On Saturday, April 18, 2015, Jan Behrens <jbe-lua-l@public-software-group.org> wrote:
On Sat, 18 Apr 2015 21:45:01 +0300
<tonyp@acm.org> wrote:

> As you can see in the sample code below, print does not show the
> implicit nil (when it is last in the list of things to print), yet it
> shows the explicit one.  However, in every other regard, nil seems to
> behave the same in both cases.
>
> Can someone explain why there is a difference in 'nil' treatment
> between these two? (I can see the compiler produces slightly
> different code for each case but if they are equivalent, shouldn?t it
> produce the exact same code for both cases?)

It will be shown if you write:

print(implicit()==nil, implicit(), implicit() or 'hidden')
-->  true    nil     hidden

or

print(implicit()==nil, implicit() or 'hidden', (implicit()))
-->  true    hidden  nil

Generally "nil" and "none" (none = no value) are distinct when you call
a function or return from a function. However, "none" gets implicitly
converted to "nil" if you store it in a variable (or table) or if you
put parenthesis around it (or use it in an _expression_ where a single
value is expected).

If you use a function call as last(!) argument to another function
call, e.g. f(arg1, arg2, g()), then multiple arguments returned from
the last function will be passed to the outer function:

function g()
  return "Hello", "World"
end

print("Note:", g())
-->  Note:   Hello   World

That's why

print(implicit()==nil, implicit() or 'hidden', implicit())

won't print "nil", because implicit() is last in the argument list,
which means that any variable number of return values (possibly zero
return values) will be passed to the print function in addition to the
two first arguments.

>
> And, is the difference evident only in print or elsewhere also?

I think "print" and "select" are the two notable cases. You can use
"select" to write your own functions to distinguish between "nil" and
"none":

function test(...)
  if select("#", ...) == 0 then
    return "no value given"
  elseif ... == nil then
    return "nil value given"
  else
    return "non-nil value given"
  end
end

test()
-->  no value given
test(nil)
--> nil value given
test(false)
--> non-nil value given

>
> I?m mostly interested if I should expect the exact same execution
> path for code receiving either nil, or not?  Because obviously print
> has a different execution for each case.

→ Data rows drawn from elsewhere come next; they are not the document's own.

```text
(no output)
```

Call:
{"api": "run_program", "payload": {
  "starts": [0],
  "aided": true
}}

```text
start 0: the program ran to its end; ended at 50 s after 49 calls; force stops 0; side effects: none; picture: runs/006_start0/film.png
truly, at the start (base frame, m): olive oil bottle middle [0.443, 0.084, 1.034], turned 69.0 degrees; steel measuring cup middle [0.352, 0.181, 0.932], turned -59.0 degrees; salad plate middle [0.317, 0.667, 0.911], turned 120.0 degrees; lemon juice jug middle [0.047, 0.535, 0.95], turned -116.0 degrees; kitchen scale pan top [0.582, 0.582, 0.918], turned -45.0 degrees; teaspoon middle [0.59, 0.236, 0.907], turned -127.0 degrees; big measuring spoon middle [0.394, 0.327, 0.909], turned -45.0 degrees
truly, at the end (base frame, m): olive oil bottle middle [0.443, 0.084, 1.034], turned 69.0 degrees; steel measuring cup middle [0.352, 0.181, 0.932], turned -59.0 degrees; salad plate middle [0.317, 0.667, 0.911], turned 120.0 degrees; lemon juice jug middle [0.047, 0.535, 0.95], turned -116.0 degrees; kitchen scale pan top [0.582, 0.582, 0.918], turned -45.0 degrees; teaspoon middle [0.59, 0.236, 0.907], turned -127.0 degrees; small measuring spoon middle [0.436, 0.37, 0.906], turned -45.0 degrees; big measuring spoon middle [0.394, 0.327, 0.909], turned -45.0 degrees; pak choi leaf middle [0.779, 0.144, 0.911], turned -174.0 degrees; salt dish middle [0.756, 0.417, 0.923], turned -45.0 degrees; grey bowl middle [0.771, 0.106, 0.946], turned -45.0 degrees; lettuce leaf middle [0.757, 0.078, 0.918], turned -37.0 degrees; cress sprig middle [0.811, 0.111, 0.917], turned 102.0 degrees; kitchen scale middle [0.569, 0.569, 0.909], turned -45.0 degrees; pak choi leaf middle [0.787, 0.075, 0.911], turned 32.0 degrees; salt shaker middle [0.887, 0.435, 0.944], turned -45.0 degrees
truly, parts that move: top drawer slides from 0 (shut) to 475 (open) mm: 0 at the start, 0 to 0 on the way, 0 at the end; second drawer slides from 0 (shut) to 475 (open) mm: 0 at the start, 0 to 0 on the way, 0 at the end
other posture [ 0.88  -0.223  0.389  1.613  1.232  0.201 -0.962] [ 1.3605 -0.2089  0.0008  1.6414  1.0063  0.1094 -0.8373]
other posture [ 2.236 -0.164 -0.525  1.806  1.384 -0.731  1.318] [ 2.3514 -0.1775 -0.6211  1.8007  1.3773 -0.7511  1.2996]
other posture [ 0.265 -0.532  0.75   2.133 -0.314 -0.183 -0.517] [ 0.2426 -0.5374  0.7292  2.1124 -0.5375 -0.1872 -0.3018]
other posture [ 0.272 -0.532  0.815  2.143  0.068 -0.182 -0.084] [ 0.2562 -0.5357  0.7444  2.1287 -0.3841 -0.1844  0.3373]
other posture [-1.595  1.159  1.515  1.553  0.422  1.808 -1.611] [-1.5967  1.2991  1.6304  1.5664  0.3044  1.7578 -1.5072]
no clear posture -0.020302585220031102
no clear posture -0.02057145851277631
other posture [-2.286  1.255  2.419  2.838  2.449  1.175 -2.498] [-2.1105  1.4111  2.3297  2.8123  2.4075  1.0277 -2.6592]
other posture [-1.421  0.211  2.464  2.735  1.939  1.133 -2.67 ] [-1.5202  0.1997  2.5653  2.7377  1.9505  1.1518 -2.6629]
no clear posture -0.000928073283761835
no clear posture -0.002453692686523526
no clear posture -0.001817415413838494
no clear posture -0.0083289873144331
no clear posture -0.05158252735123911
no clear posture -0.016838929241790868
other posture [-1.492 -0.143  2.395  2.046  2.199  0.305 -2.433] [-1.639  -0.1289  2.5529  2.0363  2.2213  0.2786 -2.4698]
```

If you store a return value in a local variable or table, then "none"
always gets automatically converted to "nil". If you want to perform
this conversion explicitly, use parenthesis. This is also helpful to
truncate a variable number of return values. Compare:

print("Pos:", string.find("Hello World", "World"))
-->  Pos:    7       11

print("Pos:", (string.find("Hello World", "World")))
-->  Pos:    7


>
> Thank you.

Kind Regards,
Jan Behrens


>
> function implicit()
>   return                      --implicit nil
> end
>
> function explicit()
>   return nil                  --explicit nil
> end
>
> print(implicit()==nil,implicit() or 'hidden',implicit())
> print(explicit()==nil,explicit() or 'shown',explicit())
> print(implicit() == explicit())
>
> --- And here?s what the compiler output looks like for the two
> functions ---
>
> function <implicit> (2 instructions at 004CC030)
> 0 params, 2 slots, 0 upvalues, 0 locals, 0 constants, 0 functions
>         1       [2]     RETURN          0 1
>         2       [3]     RETURN          0 1
>
> function <explicit> (3 instructions at 004CE790)
> 0 params, 2 slots, 0 upvalues, 0 locals, 0 constants, 0 functions
>         1       [6]     LOADNIL         0 0
>         2       [6]     RETURN          0 2
>         3       [7]     RETURN          0 1


There is one other case where nil/none appear. It almost never matters, but it thwarted me from being too creative with tables: __index is always adjust to one return value. So:

__index = function(t, i, x)
    --x is always absent (empty/nil), btw. This would almost certainly never matter, but it's true. I'm not sure how I know this, actually.it wouldn't happen from trying `t[1, 2]`, because that's an error. Anyway...
 end

f = function()
end

print (select("#", __index()), select("#", f()))
-->1   0

So you can never signal the difference between nothing and `nil` from your index metamethod. Again, not complaining, I'm just sayin'.


Blech the above is wrong, unless you take it to mean that __index is being invoked as a metamethod on a table, not just a function hanging out in space, as the variable named __index. Sorry for the noise.